I tried to create a WordPress application with a 2 tier architecture on Google Compute Engine. Created an instance in which the WordPress Web and App servers are installed and configured it with the database credentials installed in another instance with the IP.
Created an image out of this instance’s disk and used it to create an Instance Template. Using the Instance Template created an Instance Group with AutoScaling – ON and based on HTTPLoadBalacing usage – 80%, Minimum number of instances 1, Maximum number of instances 3 and cooling period 15 seconds.
Created a HTTPLoadBalacing with a Forwarding Rule and obtained an IP. Created a backend service with the health check on port 80. Added the Instance Group to the backend service. This complete setup works fine but when the links on the WordPress web page, the application is redirected with the IP of the initial instance out of which we have created the image.
As a workaround we tried to create the image by configuring the HTTPLoadBalacing IP as Home and SiteURL in the WordPress Config file.
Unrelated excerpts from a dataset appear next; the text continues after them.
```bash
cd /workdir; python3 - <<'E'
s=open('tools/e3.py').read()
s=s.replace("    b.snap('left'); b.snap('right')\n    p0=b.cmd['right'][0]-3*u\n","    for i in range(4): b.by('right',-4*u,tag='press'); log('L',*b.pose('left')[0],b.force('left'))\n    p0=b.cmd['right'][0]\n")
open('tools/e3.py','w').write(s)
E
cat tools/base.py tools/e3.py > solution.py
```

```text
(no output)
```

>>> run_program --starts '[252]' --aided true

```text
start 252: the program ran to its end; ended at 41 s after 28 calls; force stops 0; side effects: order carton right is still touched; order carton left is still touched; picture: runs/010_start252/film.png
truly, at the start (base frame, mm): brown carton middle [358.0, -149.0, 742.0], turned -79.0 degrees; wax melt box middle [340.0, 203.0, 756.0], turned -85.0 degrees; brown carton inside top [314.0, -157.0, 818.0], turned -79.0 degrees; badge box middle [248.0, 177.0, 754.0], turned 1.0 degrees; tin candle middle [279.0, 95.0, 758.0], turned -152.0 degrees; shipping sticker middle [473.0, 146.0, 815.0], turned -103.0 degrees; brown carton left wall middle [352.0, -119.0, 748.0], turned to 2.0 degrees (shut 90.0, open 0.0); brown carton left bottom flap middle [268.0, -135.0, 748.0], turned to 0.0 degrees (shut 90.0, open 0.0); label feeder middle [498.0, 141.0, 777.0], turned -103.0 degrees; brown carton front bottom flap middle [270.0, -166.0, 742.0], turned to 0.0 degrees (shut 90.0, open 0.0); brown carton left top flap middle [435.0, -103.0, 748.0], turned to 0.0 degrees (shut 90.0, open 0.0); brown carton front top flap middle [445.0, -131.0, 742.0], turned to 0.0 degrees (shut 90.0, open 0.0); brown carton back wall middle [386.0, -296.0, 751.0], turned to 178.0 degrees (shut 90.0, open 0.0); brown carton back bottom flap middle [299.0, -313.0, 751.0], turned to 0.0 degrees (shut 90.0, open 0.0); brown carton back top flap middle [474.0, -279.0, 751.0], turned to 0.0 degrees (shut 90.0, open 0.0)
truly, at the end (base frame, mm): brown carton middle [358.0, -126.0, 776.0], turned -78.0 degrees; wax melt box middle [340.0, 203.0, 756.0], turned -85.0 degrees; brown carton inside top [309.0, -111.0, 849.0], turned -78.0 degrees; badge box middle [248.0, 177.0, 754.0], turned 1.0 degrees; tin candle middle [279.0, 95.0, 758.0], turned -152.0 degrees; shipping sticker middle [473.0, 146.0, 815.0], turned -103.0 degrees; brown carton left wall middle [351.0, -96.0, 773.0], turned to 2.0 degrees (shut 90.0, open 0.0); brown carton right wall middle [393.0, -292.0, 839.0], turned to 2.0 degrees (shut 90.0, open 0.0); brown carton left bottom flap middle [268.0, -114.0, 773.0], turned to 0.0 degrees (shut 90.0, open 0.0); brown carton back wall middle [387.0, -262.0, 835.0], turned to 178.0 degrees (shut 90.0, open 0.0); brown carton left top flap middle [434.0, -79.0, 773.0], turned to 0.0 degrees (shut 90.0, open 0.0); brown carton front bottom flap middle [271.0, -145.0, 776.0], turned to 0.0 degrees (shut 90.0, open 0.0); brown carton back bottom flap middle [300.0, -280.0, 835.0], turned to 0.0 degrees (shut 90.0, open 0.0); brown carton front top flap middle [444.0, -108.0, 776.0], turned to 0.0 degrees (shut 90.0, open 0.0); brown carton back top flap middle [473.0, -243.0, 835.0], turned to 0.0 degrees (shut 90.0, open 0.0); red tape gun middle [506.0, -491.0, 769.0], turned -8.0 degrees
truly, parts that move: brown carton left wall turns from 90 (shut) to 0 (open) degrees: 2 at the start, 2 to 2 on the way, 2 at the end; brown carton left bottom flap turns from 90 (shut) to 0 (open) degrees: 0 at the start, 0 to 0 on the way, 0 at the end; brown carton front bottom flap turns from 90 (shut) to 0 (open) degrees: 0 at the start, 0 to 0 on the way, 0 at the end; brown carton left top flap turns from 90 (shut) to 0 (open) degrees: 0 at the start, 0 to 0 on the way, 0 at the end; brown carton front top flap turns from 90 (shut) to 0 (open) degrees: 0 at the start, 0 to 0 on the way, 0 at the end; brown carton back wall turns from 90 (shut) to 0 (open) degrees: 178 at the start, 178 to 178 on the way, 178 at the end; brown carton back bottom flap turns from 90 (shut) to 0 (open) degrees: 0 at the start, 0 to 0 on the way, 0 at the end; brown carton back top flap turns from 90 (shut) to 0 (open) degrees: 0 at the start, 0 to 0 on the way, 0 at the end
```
But this is failing the health check and the instances are treated as unhealthy instances even though the Apache is running on the instances.
Could someone help me on this?
Most likely, you have not defined the FQDN and your options in WP still point to the specific instance of WP (by IP).
This is working fine now. The problem is with the Path in the Health Check.
I previously installed the wordpress on DB and configured the image to LoadBalancer. So the health check path with “/” passed.
But now I haven’t installed the wordpress on DB so the health check has to be done on the path “/wp-admin/install.php”.
After the change in the health check path this is working fine. I used the LoadBalancer IP as the Home and SiteURL in the wp-config.php file. Now all the links are working fine and navigating properly.